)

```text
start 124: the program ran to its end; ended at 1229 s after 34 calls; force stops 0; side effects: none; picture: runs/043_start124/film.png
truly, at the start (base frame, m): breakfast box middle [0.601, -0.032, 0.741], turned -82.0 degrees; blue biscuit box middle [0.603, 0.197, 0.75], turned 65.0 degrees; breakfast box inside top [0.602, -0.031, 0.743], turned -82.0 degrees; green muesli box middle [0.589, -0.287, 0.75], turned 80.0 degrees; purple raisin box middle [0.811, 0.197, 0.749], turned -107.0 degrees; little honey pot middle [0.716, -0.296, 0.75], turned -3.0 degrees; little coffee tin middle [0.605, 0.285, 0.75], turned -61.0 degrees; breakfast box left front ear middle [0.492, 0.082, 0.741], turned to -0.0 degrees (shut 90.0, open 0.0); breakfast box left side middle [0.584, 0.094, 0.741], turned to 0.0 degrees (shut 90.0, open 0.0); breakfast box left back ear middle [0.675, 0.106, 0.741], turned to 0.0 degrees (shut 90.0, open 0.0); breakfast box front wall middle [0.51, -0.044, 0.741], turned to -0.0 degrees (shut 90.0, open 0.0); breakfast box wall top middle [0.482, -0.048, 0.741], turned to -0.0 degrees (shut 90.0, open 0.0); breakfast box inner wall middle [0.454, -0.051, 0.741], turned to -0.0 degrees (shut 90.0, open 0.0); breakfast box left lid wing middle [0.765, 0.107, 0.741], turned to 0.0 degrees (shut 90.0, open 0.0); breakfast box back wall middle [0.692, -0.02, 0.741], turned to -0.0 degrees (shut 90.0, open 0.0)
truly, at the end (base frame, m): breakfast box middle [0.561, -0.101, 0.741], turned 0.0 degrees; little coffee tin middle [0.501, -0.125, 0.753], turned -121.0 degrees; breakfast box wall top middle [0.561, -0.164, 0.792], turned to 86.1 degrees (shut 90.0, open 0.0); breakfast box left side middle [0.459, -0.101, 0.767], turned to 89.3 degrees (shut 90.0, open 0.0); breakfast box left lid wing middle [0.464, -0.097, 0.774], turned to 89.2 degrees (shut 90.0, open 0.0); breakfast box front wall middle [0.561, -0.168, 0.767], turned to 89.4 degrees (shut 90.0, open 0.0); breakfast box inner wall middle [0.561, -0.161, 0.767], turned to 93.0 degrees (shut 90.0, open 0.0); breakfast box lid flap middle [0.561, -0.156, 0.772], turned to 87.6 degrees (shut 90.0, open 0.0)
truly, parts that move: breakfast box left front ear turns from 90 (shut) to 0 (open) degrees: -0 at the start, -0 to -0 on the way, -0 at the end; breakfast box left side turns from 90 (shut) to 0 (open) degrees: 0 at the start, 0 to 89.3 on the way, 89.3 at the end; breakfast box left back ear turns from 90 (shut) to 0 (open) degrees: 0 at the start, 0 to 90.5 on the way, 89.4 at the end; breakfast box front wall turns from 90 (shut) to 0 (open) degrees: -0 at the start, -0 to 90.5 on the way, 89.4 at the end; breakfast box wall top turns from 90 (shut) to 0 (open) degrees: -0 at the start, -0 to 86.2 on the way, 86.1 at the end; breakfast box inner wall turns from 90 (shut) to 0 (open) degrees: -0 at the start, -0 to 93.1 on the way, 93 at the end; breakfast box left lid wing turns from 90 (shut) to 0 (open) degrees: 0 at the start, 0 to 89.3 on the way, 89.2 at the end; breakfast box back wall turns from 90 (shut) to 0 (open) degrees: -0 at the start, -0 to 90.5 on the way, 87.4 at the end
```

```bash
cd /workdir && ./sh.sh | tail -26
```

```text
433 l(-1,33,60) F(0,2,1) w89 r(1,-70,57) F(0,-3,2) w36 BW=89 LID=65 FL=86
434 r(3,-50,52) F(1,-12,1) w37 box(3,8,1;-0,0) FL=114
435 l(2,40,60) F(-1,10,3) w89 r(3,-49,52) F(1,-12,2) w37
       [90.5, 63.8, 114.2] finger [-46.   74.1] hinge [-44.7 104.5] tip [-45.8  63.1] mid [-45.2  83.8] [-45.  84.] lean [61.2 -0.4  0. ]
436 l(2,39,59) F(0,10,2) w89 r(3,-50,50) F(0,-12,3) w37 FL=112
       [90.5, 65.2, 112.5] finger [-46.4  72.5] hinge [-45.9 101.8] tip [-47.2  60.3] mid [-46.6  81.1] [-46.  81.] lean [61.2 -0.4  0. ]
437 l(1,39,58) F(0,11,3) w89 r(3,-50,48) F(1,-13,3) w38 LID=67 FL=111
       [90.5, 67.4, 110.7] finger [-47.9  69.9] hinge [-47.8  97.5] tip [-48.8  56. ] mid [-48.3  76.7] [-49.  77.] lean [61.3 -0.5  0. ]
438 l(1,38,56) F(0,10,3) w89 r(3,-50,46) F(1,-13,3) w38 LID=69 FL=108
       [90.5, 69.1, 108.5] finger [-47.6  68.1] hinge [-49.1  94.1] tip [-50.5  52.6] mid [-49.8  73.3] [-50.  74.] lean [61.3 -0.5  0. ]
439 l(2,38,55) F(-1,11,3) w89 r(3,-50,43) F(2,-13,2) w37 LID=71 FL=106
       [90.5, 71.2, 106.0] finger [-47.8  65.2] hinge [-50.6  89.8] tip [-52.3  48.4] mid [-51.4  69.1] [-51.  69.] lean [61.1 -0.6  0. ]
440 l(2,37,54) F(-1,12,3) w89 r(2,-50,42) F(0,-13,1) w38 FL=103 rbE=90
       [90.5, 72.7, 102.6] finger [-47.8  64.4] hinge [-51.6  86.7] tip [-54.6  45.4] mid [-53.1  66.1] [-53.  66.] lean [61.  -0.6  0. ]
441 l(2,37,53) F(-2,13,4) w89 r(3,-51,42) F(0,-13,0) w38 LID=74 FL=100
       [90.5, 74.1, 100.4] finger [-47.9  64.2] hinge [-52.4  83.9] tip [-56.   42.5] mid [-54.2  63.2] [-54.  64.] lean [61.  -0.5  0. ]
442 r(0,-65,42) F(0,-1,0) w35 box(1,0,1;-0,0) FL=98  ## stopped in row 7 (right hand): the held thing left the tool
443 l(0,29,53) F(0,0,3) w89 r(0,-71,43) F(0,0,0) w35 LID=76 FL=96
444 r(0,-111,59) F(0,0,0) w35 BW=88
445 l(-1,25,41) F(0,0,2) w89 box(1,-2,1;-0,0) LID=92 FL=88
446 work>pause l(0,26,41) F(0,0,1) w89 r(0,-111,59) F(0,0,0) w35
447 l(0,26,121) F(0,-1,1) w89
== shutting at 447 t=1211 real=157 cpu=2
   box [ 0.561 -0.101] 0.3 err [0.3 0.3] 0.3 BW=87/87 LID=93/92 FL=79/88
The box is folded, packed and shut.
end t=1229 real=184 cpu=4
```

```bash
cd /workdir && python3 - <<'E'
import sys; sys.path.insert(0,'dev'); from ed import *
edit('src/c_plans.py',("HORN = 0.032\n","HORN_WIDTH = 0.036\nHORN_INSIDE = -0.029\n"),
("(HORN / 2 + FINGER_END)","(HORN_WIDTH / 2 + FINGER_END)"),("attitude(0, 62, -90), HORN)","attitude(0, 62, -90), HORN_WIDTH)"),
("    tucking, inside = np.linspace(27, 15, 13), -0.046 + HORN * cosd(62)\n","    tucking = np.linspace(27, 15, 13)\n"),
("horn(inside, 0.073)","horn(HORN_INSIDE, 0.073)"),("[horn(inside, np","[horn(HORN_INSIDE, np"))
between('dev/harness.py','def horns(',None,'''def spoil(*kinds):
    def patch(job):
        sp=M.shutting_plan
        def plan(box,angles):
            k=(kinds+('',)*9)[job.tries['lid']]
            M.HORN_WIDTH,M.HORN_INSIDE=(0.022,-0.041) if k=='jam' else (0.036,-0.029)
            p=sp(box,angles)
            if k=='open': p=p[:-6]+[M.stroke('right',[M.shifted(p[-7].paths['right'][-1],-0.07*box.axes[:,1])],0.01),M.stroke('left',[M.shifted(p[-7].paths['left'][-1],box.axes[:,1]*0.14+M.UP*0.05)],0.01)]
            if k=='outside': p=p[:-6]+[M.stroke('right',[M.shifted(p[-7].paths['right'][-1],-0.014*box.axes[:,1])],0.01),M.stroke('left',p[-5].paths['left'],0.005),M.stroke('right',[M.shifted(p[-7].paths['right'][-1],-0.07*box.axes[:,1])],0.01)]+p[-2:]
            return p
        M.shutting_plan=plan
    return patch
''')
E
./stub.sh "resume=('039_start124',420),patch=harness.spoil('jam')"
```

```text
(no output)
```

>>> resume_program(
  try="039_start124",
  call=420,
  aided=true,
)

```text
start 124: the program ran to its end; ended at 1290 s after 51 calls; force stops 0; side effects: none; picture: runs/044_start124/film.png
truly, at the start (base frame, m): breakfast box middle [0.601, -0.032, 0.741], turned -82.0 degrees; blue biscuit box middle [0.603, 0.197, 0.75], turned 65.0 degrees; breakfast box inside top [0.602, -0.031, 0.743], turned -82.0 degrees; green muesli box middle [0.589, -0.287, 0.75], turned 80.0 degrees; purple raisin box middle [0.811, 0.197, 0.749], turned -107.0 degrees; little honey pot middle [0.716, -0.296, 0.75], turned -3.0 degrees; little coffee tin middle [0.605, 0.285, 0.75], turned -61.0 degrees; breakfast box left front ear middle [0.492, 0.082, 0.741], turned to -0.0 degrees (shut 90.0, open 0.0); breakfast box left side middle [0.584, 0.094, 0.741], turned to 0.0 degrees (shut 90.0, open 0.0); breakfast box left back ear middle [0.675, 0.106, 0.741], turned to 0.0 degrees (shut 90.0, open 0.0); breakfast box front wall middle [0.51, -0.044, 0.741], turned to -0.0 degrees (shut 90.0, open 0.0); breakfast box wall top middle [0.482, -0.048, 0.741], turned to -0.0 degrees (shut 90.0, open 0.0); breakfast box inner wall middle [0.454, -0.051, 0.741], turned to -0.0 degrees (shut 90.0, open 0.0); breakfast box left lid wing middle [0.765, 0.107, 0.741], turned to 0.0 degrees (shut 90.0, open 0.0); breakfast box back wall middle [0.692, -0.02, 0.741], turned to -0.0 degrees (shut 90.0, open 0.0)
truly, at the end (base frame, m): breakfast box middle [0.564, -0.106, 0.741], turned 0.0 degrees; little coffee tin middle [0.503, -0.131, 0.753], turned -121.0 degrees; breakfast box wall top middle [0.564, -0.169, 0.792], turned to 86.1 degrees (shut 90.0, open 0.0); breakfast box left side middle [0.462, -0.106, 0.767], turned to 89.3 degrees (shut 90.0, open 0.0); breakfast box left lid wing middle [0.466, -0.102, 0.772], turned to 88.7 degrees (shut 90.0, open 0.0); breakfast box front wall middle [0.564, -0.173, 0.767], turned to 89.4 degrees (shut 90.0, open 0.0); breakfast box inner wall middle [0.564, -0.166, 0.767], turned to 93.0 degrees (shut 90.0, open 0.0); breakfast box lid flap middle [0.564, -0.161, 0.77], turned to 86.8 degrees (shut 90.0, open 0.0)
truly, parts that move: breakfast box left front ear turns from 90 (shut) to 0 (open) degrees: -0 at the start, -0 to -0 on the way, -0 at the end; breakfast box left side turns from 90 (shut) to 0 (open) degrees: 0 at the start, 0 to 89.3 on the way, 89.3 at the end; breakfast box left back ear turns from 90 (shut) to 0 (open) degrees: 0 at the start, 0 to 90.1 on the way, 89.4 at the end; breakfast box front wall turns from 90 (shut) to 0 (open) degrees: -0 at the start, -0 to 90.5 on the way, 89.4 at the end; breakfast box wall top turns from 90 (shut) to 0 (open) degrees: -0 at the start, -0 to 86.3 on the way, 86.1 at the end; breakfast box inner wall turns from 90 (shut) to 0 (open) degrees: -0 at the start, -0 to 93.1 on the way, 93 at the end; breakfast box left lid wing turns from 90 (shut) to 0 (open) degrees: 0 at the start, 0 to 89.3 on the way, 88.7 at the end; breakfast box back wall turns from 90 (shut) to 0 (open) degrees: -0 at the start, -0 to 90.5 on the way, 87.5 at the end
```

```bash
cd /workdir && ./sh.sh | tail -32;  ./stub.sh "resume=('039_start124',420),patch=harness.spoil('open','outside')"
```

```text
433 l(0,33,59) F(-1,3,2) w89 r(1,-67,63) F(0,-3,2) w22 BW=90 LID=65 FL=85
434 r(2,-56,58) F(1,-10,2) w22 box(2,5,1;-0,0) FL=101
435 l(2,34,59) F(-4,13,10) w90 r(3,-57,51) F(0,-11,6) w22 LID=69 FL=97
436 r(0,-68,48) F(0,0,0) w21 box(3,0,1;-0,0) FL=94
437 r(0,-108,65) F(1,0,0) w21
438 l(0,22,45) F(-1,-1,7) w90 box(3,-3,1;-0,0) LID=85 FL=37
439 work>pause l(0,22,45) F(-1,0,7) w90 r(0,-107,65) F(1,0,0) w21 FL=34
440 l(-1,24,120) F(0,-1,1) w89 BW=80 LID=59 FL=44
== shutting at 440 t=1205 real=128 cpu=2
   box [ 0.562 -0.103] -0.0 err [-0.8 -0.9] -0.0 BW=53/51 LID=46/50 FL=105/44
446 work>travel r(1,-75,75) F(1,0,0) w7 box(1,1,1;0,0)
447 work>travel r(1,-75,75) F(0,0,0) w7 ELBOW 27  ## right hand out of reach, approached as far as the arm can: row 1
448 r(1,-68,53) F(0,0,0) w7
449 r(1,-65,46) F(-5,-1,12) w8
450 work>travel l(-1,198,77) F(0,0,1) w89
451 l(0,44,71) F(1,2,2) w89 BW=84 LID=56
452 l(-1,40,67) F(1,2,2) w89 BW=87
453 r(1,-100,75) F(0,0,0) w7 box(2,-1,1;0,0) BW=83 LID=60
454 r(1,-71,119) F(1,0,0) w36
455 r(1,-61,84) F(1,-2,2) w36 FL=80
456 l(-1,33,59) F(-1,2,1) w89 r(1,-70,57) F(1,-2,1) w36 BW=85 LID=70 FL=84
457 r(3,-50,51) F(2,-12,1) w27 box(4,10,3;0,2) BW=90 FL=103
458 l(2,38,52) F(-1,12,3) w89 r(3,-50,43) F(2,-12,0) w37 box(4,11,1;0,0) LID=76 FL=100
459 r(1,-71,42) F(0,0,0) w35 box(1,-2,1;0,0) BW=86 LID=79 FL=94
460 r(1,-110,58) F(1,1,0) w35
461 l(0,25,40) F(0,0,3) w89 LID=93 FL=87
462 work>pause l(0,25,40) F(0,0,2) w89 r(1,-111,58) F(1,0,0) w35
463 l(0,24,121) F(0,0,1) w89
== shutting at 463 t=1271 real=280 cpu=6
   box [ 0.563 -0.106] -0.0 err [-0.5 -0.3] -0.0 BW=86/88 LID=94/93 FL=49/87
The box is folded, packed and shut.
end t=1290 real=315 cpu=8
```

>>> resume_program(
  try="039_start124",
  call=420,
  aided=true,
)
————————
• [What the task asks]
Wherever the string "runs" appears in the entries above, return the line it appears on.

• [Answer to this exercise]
start 124: the program ran to its end; ended at 1229 s after 34 calls; force stops 0; side effects: none; picture: runs/043_start124/film.png
start 124: the program ran to its end; ended at 1290 s after 51 calls; force stops 0; side effects: none; picture: runs/044_start124/film.png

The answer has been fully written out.